Although it seems bizarre that a mechanism governing such important life decisions should resemble a debilitating psychosis, love's blindness makes perfect biological sense. "We weren't built to be happy; we were built to reproduce," says Fisher.

However, as Norm O'Rourke's research has shown, there's more to love's grand plan than breeding. Humans are designed to retain their mates as support through the struggles of survival and the hazards of childbirth and our brains have a repertoire of tricks to keep us hooked to one person over time.

"There are different processes that go on during love," says Julie Fitness, head of the psychology department at Sydney's Macquarie University. "The mad passion is very different from the chemical signature of long-term love. That enduring, companionate love is associated with high levels of oxytocin and other endorphins, often known as the 'bonding hormones'." These take hold as the ecstatic effects of dopamine wear off, usually after between two and 18 months. This is the time when many relationships end, unable to survive without dopamine's deceptive magic.

"If there is no solid foundation of care or consideration, the bond will fail at this stage," says Craig Hassed. "When trials and tribulations come, there won't be anything to get you through them."

But nature knows this and has another trick up her sleeve. The attachment hormones, oxytocin (in women) and vasopressin (in men), are designed to kick in during sex, creating a deep connection.

"At orgasm," writes Helen Fisher in her book Why We Love: The Nature And Chemistry Of Romantic Love, "levels of oxytocin and vasopressin in the brains of women and men go up." This, she says, can be the next step towards intimacy - or just another misleading chimera. "It can cause you to feel a deep attachment to somebody you don't have any real use for in your life."

"There used to be a lot of social safety rails that helped people not to get too led away by passion," adds Hassed. "Courtship used to be a slower process; people were supervised." This allowed them to assess their compatibility before chemistry kicked in and glued an unsuitable pair together.

While each new study seems to implicate more biological trickery in love, these hidden forces are not all sinister. Norm O'Rourke reports only positive outcomes for his starry-eyed couples. "It would seem that this phenomenon is one related to happiness over the long term in married people," he says. Couples who scored high on the marital aggrandisement scale also fared best in other tests measuring their genuine marital satisfaction levels.

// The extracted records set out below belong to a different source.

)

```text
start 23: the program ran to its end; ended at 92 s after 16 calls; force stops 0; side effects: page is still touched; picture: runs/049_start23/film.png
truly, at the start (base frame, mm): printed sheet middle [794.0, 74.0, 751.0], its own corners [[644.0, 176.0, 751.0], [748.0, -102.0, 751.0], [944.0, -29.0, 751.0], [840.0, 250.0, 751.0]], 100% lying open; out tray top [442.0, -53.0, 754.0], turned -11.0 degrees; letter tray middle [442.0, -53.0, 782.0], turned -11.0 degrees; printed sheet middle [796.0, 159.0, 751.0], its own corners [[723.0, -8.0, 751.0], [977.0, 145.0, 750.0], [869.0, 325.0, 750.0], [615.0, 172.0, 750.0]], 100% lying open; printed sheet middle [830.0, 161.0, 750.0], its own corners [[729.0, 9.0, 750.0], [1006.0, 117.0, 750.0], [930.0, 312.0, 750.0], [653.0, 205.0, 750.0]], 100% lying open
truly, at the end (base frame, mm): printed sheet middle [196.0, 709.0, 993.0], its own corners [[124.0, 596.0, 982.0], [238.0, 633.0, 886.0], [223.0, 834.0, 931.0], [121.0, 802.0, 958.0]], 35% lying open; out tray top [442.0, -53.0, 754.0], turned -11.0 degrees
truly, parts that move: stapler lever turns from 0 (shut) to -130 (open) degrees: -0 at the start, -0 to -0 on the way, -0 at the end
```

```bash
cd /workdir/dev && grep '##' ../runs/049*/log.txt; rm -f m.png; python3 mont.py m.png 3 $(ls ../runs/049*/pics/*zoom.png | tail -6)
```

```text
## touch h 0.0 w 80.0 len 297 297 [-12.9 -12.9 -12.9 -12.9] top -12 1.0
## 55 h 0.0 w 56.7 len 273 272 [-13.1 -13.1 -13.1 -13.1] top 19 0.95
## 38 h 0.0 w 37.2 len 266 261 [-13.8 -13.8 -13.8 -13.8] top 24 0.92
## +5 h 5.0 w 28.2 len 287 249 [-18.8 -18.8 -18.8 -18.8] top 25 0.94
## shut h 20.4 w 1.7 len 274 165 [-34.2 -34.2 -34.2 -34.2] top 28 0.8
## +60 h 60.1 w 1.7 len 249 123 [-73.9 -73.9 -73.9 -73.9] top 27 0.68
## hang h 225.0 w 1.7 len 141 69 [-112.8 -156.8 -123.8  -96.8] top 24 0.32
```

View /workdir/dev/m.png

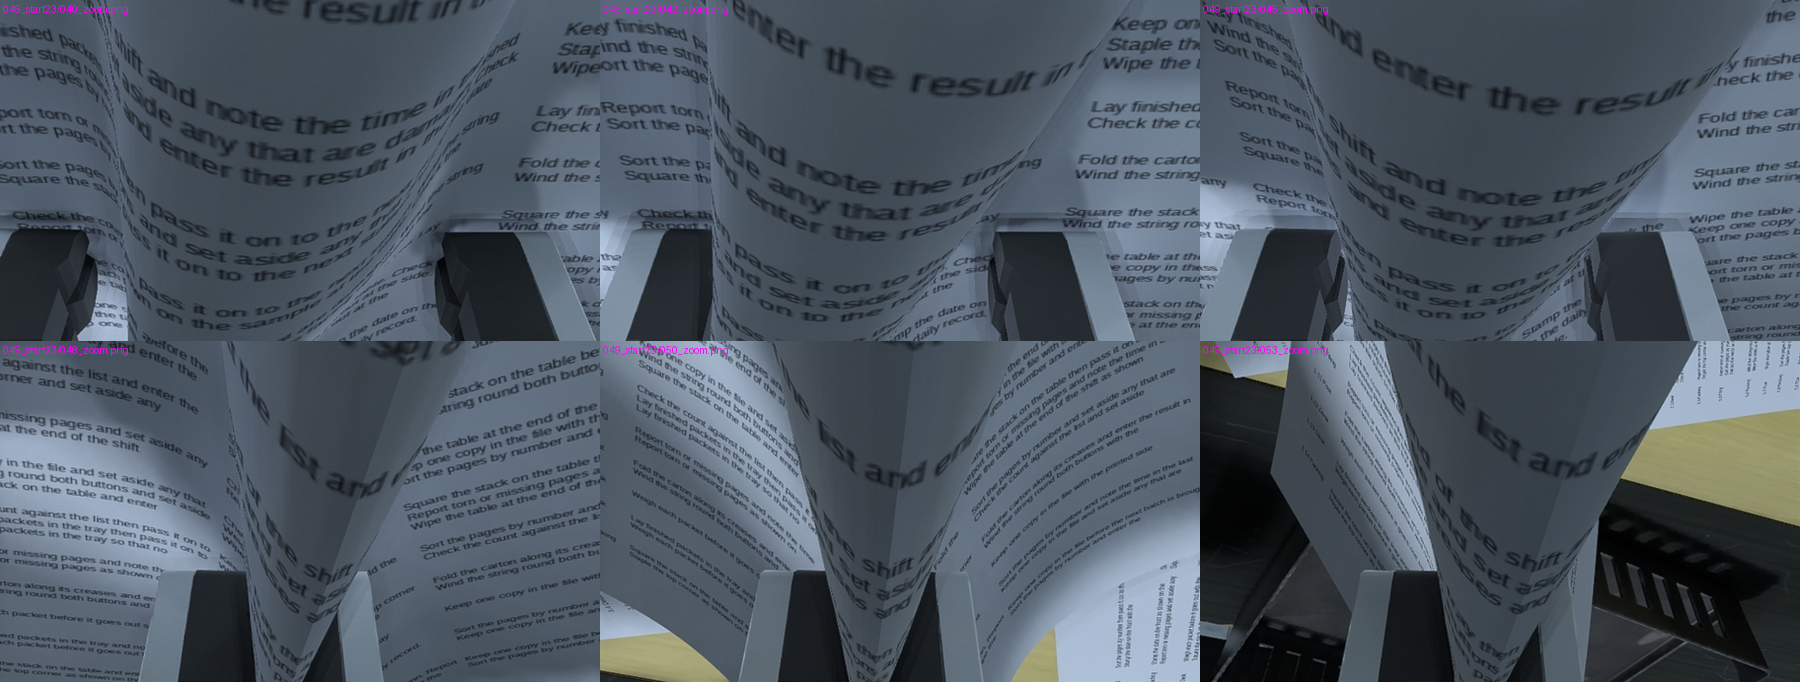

O'Rourke avoids the word "deluded" to describe those sprinkled with his marital fairy dust. The term, he says, implies a break with reality but love's effects - both extreme and gentle - belong to healthy, normal human biology.

And while love may make fools of us all at one time or another, it also gives birth to geniuses. History's tormented lovers, such as Dante, Brahms, Beethoven, Emily Dickinson and Oscar Wilde, says Helen Fisher, have sublimated their ecstasy and despair into the greatest art, music and literature - all fuelled by passion's dopamine high. "Love has adorned the world and brought many of us tremendous joy," she says. "This is an ancient, universal experience."